Germania, il BAMF rafforza le decisioni sull’asilo: nuovi funzionari nei centri AnkER

Il Bundesamt für Migration und Flüchtlinge (BAMF) ha pubblicato oggi, 22 agosto, una nuova selezione per assumere diversi funzionari chiamati a decidere sulle domande di asilo nella sede di Lebach, inserita nella struttura AnkER del Saarland. Gli incarichi, a tempo pieno e della durata di 24 mesi, riguardano direttamente l’attività operativa nel settore dell’asilo e dell’integrazione.

La notizia può sembrare amministrativa, ma fotografa un aspetto essenziale delle politiche migratorie: le regole funzionano soltanto se esiste un’amministrazione capace di applicarle. La qualità e la rapidità delle decisioni sulle domande di protezione dipendono anche dalla disponibilità di personale specializzato, dalla continuità organizzativa e dalla capacità di distinguere tempestivamente le diverse posizioni giuridiche.

Il modello AnkER tedesco nasce proprio dall’idea di concentrare in strutture coordinate le diverse fasi della procedura.
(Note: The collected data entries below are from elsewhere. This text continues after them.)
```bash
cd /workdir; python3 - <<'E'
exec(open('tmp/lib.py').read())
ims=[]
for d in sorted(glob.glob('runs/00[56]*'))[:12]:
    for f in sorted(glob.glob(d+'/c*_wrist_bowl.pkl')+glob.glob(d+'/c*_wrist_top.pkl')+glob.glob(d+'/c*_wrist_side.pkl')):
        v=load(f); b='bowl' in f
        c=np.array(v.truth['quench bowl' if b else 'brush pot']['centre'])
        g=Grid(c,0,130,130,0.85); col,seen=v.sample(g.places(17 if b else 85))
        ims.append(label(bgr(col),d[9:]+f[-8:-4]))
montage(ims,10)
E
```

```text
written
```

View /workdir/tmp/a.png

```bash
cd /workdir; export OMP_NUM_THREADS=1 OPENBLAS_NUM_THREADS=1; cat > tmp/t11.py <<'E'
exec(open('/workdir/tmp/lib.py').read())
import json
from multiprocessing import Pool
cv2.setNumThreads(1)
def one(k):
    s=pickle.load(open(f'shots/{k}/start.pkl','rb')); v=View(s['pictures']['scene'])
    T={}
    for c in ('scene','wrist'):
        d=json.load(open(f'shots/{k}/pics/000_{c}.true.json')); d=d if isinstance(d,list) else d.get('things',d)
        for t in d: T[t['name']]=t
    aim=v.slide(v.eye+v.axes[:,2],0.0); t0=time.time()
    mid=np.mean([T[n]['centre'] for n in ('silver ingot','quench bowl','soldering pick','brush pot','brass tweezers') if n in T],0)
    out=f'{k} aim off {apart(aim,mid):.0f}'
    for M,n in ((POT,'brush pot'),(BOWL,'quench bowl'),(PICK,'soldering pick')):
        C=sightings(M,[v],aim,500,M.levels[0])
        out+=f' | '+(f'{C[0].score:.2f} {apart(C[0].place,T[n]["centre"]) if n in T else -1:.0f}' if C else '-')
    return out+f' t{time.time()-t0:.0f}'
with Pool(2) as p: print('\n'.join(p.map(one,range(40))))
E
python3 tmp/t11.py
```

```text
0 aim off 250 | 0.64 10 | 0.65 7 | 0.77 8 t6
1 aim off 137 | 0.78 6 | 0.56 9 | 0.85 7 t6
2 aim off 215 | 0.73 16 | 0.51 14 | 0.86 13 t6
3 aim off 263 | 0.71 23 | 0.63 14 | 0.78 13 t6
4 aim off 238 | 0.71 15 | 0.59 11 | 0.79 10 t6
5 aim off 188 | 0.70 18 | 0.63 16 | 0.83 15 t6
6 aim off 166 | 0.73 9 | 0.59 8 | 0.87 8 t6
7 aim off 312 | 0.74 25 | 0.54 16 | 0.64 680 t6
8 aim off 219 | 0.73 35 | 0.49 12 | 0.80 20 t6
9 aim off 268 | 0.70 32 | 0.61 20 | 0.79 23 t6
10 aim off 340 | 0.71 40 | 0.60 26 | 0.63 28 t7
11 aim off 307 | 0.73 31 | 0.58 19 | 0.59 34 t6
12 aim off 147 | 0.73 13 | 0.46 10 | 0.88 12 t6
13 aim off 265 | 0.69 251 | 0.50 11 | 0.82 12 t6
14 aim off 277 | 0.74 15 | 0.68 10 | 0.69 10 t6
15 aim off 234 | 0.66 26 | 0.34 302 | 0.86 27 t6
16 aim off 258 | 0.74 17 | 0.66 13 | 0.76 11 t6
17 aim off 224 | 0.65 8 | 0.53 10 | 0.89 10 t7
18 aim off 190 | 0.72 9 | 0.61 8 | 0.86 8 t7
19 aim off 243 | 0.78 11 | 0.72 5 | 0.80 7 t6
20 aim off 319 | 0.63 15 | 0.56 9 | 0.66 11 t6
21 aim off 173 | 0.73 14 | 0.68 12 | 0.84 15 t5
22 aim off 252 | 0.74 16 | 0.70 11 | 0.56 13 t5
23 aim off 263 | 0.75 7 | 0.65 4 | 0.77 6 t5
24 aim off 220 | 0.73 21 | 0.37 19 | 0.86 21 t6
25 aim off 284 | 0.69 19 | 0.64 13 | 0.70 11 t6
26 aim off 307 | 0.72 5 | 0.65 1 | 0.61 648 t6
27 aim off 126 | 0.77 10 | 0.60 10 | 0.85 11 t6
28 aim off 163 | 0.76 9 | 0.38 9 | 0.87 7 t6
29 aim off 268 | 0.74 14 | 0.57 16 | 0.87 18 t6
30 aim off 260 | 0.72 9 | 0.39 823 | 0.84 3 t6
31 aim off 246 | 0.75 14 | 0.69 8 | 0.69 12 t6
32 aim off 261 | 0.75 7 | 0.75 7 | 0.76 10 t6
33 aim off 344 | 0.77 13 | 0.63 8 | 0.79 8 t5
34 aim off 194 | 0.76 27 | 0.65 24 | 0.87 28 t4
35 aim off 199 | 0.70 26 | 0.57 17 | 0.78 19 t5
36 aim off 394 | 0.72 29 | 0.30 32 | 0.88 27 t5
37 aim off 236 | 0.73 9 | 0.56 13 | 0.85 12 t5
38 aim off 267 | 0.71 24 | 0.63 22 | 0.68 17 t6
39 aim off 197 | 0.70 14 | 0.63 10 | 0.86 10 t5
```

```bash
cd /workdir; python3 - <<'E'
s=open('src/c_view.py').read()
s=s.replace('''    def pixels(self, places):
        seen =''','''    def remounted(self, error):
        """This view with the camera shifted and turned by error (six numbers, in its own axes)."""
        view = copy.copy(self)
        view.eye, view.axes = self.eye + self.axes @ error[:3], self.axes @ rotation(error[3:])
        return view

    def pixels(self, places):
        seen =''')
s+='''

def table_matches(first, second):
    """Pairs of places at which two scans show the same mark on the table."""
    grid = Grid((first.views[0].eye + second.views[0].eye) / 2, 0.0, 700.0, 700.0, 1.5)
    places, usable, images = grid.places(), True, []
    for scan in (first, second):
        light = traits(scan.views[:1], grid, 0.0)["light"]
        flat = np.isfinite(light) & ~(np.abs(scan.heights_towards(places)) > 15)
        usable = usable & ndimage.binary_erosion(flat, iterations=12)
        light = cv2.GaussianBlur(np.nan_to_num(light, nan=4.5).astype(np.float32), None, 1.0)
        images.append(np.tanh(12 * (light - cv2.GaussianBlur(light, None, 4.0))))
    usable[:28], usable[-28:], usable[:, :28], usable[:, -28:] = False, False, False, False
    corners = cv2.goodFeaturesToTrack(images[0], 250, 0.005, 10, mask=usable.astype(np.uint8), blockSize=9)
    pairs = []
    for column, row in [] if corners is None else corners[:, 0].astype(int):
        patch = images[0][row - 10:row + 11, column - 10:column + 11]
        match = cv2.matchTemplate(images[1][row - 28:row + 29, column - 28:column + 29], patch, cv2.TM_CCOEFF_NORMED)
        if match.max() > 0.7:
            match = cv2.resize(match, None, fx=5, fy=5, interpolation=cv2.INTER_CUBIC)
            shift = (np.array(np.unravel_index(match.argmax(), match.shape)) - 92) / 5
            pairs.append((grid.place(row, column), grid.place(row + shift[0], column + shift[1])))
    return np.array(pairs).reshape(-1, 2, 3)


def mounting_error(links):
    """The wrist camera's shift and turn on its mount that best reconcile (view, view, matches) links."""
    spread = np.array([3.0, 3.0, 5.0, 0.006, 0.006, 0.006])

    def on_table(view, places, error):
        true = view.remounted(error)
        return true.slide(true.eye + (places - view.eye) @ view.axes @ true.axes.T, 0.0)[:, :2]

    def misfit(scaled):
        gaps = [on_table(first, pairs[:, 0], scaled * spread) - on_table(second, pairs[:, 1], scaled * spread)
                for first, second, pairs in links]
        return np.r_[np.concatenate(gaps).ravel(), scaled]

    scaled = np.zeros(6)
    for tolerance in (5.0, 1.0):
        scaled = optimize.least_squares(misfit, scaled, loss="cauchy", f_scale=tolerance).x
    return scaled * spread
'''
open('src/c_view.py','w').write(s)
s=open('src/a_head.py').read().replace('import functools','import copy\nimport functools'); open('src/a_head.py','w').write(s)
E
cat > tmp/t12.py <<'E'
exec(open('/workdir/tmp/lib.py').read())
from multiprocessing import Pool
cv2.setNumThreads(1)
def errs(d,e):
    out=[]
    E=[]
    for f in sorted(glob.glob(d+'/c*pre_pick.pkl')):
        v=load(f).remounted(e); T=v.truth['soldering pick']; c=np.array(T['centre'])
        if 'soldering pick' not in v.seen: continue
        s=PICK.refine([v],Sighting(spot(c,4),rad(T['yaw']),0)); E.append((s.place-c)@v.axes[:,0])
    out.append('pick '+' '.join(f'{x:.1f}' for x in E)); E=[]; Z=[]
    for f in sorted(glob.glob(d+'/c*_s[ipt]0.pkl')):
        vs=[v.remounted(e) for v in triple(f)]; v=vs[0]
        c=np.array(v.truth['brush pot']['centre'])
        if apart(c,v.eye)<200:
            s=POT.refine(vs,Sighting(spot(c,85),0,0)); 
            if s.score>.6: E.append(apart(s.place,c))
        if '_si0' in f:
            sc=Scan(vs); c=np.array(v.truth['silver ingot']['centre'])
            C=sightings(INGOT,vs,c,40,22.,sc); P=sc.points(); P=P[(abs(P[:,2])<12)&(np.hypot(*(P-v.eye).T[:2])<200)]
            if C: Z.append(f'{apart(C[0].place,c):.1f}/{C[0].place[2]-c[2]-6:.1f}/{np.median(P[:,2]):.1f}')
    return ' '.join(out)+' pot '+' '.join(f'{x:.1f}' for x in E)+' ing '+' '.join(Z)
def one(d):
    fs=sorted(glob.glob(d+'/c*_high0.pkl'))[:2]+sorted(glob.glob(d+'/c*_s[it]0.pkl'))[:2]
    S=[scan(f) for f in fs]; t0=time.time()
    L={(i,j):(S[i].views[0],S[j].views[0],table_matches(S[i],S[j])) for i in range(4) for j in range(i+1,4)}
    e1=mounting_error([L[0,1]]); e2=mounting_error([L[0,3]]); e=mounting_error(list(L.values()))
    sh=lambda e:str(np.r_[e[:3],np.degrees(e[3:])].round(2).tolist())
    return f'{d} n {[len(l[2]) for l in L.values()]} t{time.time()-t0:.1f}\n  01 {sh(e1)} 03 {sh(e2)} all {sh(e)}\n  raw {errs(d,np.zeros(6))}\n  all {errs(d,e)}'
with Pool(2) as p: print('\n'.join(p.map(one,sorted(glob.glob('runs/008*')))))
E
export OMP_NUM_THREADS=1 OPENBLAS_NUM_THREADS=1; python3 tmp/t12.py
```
L’acronimo richiama arrivo, decisione e rimpatrio: una concezione nella quale l’esame della domanda e le conseguenze della decisione appartengono a un unico processo amministrativo, anziché a segmenti separati e scarsamente comunicanti.

È un’impostazione che presenta un evidente punto di contatto con il paradigma Integrazione o ReImmigrazione. In particolare, richiama il decimo pilastro, dedicato a una governance unitaria dell’intero ciclo migratorio: ingresso, verifica della posizione, integrazione di chi ha titolo a permanere e concreta esecuzione delle decisioni nei confronti di chi non lo possiede.

Il rafforzamento del personale decisionale richiama anche il principio della permanenza condizionata. Una politica migratoria credibile presuppone che lo Stato sappia stabilire in tempi ragionevoli chi abbia diritto alla protezione e chi, invece, debba lasciare il territorio. Decisioni tardive producono precarietà per chi ha diritto a restare e rendono più difficile l’esecuzione dei rimpatri negli altri casi.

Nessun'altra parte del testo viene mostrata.